Re: BTDT newborn moms and moms of two...when does it get easier?

My oldest was only 11.5 months old when his brother came home. It was like having 2 infants but looking back, it was ok. Until I got both on a schedule together, which was about 6 months, I was literally a walking zombie. We did CIO with my oldest a month after the baby was hone bc he was not sleeping well & I needed to have only the newborn to worry about at night. It worked like a charm.

It does get easier & honestly you have to take it one day at a time & try to conquer small things like a quick run to target. I honestky did not attempt grocery shopping with the two until about 6 months ago.
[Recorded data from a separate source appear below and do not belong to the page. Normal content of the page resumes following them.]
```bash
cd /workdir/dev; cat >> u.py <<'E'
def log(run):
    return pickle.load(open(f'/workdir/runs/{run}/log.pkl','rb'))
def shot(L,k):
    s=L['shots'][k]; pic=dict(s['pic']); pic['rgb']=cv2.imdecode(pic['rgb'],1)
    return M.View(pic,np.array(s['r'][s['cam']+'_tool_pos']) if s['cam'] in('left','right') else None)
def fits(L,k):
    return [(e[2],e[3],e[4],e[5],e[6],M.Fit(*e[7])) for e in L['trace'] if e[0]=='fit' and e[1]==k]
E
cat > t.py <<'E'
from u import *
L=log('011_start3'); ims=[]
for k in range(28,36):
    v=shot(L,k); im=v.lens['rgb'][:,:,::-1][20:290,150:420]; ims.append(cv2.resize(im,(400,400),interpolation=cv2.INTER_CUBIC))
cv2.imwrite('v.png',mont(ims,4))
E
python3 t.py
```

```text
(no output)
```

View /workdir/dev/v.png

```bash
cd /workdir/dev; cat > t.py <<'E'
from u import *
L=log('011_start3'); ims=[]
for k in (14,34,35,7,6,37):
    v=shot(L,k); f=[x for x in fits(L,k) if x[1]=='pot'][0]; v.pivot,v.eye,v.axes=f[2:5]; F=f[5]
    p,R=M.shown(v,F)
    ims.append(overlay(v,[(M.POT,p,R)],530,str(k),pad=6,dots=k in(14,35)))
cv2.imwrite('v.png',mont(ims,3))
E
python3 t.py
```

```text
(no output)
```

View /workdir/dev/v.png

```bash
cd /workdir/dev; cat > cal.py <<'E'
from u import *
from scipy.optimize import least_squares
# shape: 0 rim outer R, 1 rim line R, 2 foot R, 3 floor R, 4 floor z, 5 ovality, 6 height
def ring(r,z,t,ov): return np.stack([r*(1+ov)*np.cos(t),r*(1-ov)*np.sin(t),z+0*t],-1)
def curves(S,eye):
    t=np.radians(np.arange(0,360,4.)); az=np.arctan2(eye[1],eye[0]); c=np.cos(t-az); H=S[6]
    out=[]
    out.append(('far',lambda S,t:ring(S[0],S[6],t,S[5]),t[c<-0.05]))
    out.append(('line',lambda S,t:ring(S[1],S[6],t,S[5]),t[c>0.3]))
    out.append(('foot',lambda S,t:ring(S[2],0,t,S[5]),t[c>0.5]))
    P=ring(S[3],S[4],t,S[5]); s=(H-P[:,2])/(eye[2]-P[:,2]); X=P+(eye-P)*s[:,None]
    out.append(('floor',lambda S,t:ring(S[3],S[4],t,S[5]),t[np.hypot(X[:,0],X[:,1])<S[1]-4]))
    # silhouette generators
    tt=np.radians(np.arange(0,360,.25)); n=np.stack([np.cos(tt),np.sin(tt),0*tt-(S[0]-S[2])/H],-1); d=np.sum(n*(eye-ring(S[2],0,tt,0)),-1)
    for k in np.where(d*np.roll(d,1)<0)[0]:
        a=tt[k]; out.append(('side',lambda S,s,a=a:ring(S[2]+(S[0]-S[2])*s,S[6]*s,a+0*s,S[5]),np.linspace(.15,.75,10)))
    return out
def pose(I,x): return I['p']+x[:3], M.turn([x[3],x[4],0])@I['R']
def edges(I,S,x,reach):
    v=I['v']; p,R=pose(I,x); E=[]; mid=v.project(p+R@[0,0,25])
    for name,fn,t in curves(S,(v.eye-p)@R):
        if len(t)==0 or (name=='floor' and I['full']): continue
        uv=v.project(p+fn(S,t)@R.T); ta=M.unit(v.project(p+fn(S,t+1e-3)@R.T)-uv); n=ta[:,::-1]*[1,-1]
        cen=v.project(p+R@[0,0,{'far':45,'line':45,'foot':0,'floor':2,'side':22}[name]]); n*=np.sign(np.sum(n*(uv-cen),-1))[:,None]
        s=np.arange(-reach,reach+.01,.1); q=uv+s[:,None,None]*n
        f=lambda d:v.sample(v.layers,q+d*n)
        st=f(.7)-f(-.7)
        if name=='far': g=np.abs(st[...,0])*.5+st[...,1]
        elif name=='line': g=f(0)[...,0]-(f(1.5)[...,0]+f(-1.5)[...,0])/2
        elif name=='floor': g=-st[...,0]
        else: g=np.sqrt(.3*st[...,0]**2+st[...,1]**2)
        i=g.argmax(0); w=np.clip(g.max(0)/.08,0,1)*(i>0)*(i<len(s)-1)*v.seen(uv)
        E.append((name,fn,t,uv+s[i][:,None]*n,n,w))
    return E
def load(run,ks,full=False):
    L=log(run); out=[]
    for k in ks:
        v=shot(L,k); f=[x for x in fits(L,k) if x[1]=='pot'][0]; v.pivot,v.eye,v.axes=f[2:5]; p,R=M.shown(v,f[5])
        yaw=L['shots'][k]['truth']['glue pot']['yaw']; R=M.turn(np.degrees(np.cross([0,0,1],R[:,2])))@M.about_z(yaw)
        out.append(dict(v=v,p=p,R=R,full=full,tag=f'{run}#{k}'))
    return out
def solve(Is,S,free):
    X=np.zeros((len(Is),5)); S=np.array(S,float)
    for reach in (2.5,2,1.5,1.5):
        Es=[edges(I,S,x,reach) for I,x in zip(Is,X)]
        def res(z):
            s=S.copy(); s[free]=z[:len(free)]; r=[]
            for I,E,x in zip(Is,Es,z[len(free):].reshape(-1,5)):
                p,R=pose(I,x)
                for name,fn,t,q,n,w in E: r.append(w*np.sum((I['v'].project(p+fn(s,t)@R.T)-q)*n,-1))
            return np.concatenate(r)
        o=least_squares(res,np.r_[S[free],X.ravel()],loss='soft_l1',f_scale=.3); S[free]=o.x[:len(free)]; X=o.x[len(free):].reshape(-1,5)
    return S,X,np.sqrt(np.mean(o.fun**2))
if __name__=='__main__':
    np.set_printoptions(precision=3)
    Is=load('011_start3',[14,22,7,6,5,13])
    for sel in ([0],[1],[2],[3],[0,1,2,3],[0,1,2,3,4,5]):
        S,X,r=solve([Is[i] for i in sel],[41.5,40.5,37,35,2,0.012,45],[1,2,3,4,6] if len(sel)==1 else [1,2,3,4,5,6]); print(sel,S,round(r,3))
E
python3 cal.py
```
My boys are now 2.5 & 1.5. I would do my grocery shopping on Friday nights after bedtime.

Posted 2/12/12 7:35 AM
 

maryb
LIF Adult

Member since 6/08

914 total posts

Name:
Mary

Re: BTDT newborn moms and moms of two...when does it get easier?

i dont have any advice, but having others for help always helped me with my DS... and my DH and I figured out jobs to do so we can get things done at night.

my parents are near and my mom was always willing to help.. she came over the same times each or every other day..

grocery shopping - maybe go when your parents come over - thats when you can even take your oldest with you for QT time - my son loves the grocery store..

**also - you are a great mom and doing awesome - i think everyone would agree that life is on hold for about 2-3 months with a newborn.. GOOD LUCK

Posted 2/12/12 8:14 AM
 

aliwnec10
mom of 3 boys

Member since 4/06

11426 total posts

Name:
Ali

Re: BTDT newborn moms and moms of two...when does it get easier?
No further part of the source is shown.